Digital access / Startups

3 ways newcomers are transforming Charlotte’s startup community

These North Carolina tech projects are worth keeping an eye on.

Downtown Charlotte at night. (Photo by Flickr user James Willamor, used under a Creative Commons license)

While cities like New York and San Francisco remain heralded as the gateways for both tech talent and innovative billion-dollar companies, startup culture in smaller cities like Charlotte, N.C., continues to take flight. Young professionals are flocking to the southern city to take advantage of the affordable living and progressive business environment, while simultaneously launching tech companies to solve big problems.

Check out three ways in which newcomers are transforming the Queen City’s growing tech scene:

1. They are solving problems by addressing the digital divide

Charlotte is working hard to increase access to the internet and technology in underserved communities. A study by Queens University revealed that 19 percent of local residents do not have internet access.

Enter David Jessup, founder and CEO of Digi-Bridge, a nonprofit digital development coursework consultant for local schools district.

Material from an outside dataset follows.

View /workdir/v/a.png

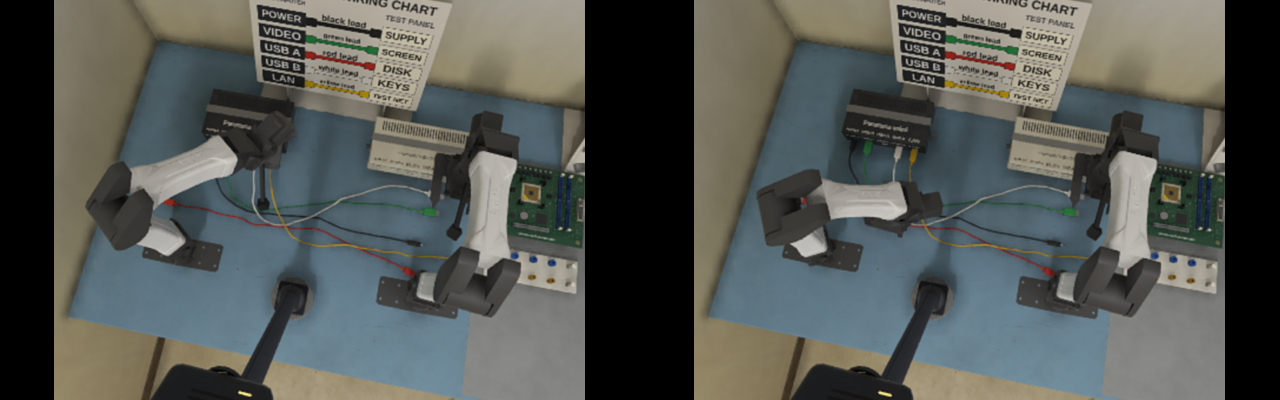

Hailing from Miami where he managed a one-to-one school laptop program, Jessup brought his passion for education and technology to Charlotte, launching Digi-Bridge in early 2014.

“I bring all of myself to this work everyday, standing with the belief that every school-aged child should have access to 21st-century teaching and learning tools both in and out of the classroom,” said Jessup.

2. They are cultivating a talent pipeline to increase participation

Betsy Hauser Idilbi and Richard Simms met at a coding bootcamp in Chicago seeking to play a role in the high-growth tech industry. Both had successful entrepreneurial endeavors in Charlotte and Atlanta, and after sharing a positive experience in their bootcamp, asked themselves, “Why the heck don’t these opportunities exist in the South?”

In 2013, the partners launched Tech Talent South with the mission to grow and empower local technical talent in the south. The coding bootcamp offers full and part-time immersion programs in Atlanta, Charlotte, Raleigh, Dallas, New Orleans and more.

“We place a great deal of importance on connecting our students with the tech community,” said Idilbi, who also mentioned that successful local companies have taken students on tours and local developers have lectured at the school.

To date, the company has graduated over 1,000 students from its programs.

3. They are building local support while sourcing national resources

Brandon Terrell, a native of Montgomery, Ala., left a cushy marketing job in pursuit of starting and launching his own business. Upon graduating from Charlotte business incubator City Startup Labs, Terrell launched NomADic Technologies, an advertising platform that provides intelligent metrics to brands that advertise offline.

Since launching his company, Terrell has won several business pitch competitions at tech conferences across the country from New York to San Francisco, garnering additional visibility and funding for his startup.

“There’s a lot of local development happening in Charlotte and throughout the course of my startup journey, I’ve been able to tap into the wealth of advisor circles that are helping me to move the needle,” he said.